1055 Washington Boulevard

Stamford, CT 06901-2249

Main (203) 462-7500

Fax (203) 462-7599

 

April 28, 2017

 

FuelCell Energy, Inc.

3 Great Pasture Way

Danbury, Connecticut

 

Ladies and Gentlemen: 

 

We have acted as counsel to FuelCell Energy, Inc., a Delaware corporation (the “Company”), in connection with the public offering by the Company of shares of the Company’s common stock, $0.0001 par value per share (the “Shares”), and Series C and Series D Warrants (collectively with the “Shares”, the “Securities”). The Securities have been registered pursuant to a Registration Statement on Form S-3 (Registration Number 333-215530) (the “Registration Statement”) under the Securities Act of 1933, as amended (the “Securities Act”), and a related prospectus, dated as of February 24, 2017 (the “Prospectus”), and a prospectus supplement, dated as of April 28, 2017 (the “Prospectus Supplement”). The Securities are to be issued pursuant to the Underwriting Agreement, dated as of April 28, 2017 (the “Underwriting Agreement”), with Oppenheimer & Co.

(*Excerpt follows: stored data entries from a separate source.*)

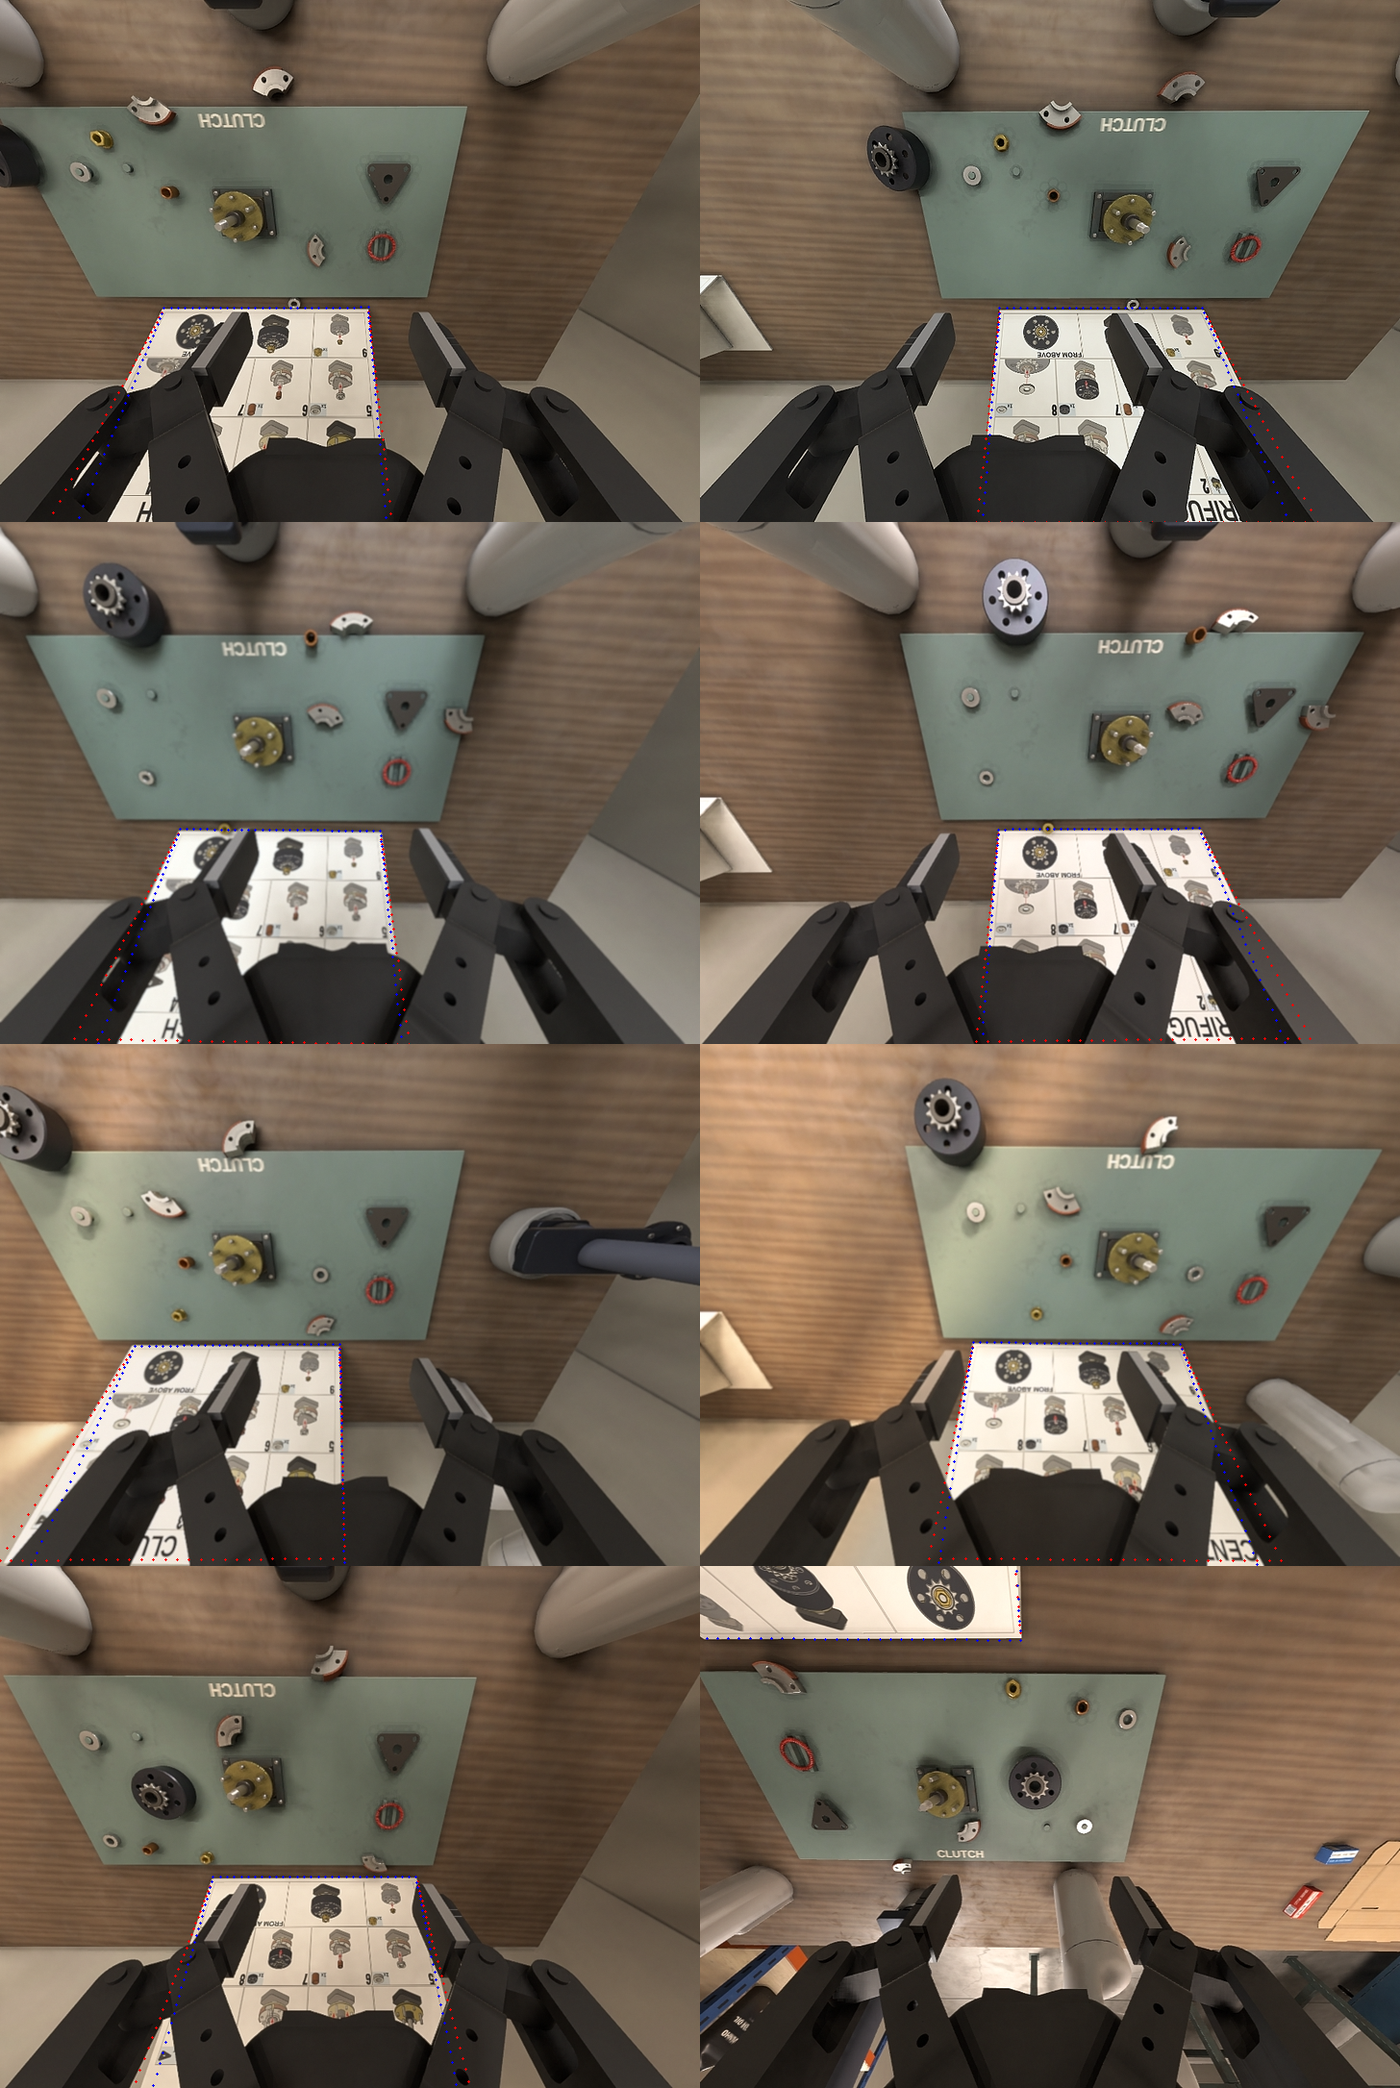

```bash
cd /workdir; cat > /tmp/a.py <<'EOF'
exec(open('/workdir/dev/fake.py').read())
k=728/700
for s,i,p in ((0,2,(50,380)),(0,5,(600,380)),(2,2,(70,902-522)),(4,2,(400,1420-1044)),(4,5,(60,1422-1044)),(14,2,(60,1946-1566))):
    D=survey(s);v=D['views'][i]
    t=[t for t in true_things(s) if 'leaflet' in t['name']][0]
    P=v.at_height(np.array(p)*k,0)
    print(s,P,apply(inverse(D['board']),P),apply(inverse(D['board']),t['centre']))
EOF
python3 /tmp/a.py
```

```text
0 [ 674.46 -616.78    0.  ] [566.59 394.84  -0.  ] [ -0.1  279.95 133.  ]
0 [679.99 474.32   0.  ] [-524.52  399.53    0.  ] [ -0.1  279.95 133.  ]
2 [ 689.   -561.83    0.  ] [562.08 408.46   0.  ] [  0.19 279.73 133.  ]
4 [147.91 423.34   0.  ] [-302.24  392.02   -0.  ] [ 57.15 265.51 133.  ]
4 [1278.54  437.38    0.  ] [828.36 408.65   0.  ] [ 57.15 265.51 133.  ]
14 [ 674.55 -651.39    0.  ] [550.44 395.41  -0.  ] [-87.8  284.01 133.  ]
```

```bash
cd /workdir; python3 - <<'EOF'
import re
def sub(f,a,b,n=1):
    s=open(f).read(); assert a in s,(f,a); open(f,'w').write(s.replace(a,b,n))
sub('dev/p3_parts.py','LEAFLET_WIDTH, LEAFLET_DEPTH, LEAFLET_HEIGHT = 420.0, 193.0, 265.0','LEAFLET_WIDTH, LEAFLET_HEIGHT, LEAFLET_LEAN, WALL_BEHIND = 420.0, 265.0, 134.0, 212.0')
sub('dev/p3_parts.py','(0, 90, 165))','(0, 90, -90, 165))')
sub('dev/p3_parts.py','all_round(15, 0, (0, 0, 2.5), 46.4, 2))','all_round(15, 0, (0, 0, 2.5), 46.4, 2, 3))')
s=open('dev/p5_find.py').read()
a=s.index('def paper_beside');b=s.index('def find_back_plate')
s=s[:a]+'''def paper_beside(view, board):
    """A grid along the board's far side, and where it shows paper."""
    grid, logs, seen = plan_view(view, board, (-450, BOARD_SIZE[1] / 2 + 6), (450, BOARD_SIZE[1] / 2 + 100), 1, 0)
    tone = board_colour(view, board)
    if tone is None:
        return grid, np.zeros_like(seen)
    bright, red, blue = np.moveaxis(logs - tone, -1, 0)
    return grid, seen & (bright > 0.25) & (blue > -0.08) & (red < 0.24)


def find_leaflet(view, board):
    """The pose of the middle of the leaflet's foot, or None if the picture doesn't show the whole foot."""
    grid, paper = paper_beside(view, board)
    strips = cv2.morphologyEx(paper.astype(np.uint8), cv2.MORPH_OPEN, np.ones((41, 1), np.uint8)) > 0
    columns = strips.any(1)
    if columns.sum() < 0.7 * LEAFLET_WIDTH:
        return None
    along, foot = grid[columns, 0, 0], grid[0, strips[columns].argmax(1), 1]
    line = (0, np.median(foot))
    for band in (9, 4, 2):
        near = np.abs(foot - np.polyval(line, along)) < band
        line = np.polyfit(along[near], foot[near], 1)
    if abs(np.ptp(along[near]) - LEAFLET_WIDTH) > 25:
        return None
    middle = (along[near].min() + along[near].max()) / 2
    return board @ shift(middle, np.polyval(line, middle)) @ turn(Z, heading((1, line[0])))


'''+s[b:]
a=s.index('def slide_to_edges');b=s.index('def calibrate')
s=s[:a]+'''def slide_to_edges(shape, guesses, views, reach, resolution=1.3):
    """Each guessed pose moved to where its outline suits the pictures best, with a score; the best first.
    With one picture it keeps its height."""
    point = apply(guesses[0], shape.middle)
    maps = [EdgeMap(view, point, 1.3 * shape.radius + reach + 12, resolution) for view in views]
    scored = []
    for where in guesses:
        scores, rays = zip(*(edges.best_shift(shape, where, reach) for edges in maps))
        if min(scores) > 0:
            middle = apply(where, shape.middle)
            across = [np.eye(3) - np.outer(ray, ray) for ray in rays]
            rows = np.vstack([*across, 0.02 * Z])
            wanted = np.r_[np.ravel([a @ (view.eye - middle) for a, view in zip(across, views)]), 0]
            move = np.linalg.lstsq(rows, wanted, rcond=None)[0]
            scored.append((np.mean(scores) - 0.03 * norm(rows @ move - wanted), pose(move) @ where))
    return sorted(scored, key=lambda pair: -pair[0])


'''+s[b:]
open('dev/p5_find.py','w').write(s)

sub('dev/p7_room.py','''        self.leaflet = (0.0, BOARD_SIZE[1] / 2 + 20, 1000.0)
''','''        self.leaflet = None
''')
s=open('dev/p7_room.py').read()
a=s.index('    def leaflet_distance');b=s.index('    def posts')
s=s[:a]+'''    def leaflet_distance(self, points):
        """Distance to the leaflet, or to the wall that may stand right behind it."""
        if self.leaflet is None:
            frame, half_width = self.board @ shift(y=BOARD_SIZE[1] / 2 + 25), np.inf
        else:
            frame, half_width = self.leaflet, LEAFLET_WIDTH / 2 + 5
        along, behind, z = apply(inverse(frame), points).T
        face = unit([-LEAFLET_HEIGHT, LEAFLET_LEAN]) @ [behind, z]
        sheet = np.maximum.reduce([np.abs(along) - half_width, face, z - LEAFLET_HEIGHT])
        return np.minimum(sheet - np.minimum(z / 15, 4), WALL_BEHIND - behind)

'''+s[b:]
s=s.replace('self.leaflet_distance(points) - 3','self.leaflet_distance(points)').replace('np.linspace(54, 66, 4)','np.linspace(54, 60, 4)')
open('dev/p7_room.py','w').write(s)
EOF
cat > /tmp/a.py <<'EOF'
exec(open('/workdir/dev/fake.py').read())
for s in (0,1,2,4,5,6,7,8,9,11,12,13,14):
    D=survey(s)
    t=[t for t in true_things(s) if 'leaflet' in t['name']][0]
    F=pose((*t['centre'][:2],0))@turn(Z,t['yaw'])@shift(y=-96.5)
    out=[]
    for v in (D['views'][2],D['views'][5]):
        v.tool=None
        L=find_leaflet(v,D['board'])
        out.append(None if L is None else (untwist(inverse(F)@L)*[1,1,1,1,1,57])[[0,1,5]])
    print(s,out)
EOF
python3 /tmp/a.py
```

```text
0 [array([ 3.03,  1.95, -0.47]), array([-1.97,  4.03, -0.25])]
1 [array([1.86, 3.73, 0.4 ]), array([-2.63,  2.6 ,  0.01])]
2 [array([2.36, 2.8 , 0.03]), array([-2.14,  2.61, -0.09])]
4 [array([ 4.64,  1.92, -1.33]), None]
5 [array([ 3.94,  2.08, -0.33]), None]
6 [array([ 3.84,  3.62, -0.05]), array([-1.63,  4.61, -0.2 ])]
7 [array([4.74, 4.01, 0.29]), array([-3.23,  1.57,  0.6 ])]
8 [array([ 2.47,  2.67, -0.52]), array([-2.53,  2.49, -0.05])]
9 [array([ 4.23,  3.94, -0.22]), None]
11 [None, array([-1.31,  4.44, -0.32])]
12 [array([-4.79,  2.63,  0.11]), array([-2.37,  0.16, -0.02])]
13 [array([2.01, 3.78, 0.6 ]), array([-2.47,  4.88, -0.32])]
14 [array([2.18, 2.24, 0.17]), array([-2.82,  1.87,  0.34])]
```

Inc. as the sole book-running manager, and Craig-Hallum Capital Group LLC, as co-manager.

 

In connection with this opinion, we have assumed the genuineness of all signatures, the authenticity of all documents submitted to us as originals and the conformity to original documents of all documents submitted to us as certified or photostatic copies.

 

Based upon the foregoing, we are of the opinion that (i) the Shares, when issued and delivered in the manner and on the terms described in the Underwriting Agreement, will be validly issued, fully paid and non-assessable and (ii) the Warrants, when issued and delivered in the manner and on the terms described in the Underwriting Agreement, will be valid and binding obligations of the Company.

 

We hereby consent to the reference to this firm under the caption “Legal Matters” in the Prospectus Supplement. This consent is not to be construed as an admission that we are a party whose consent is required to be filed with the Registration Statement under the provisions of the Securities Act or the rules and regulations of the Securities and Exchange Commission promulgated thereunder.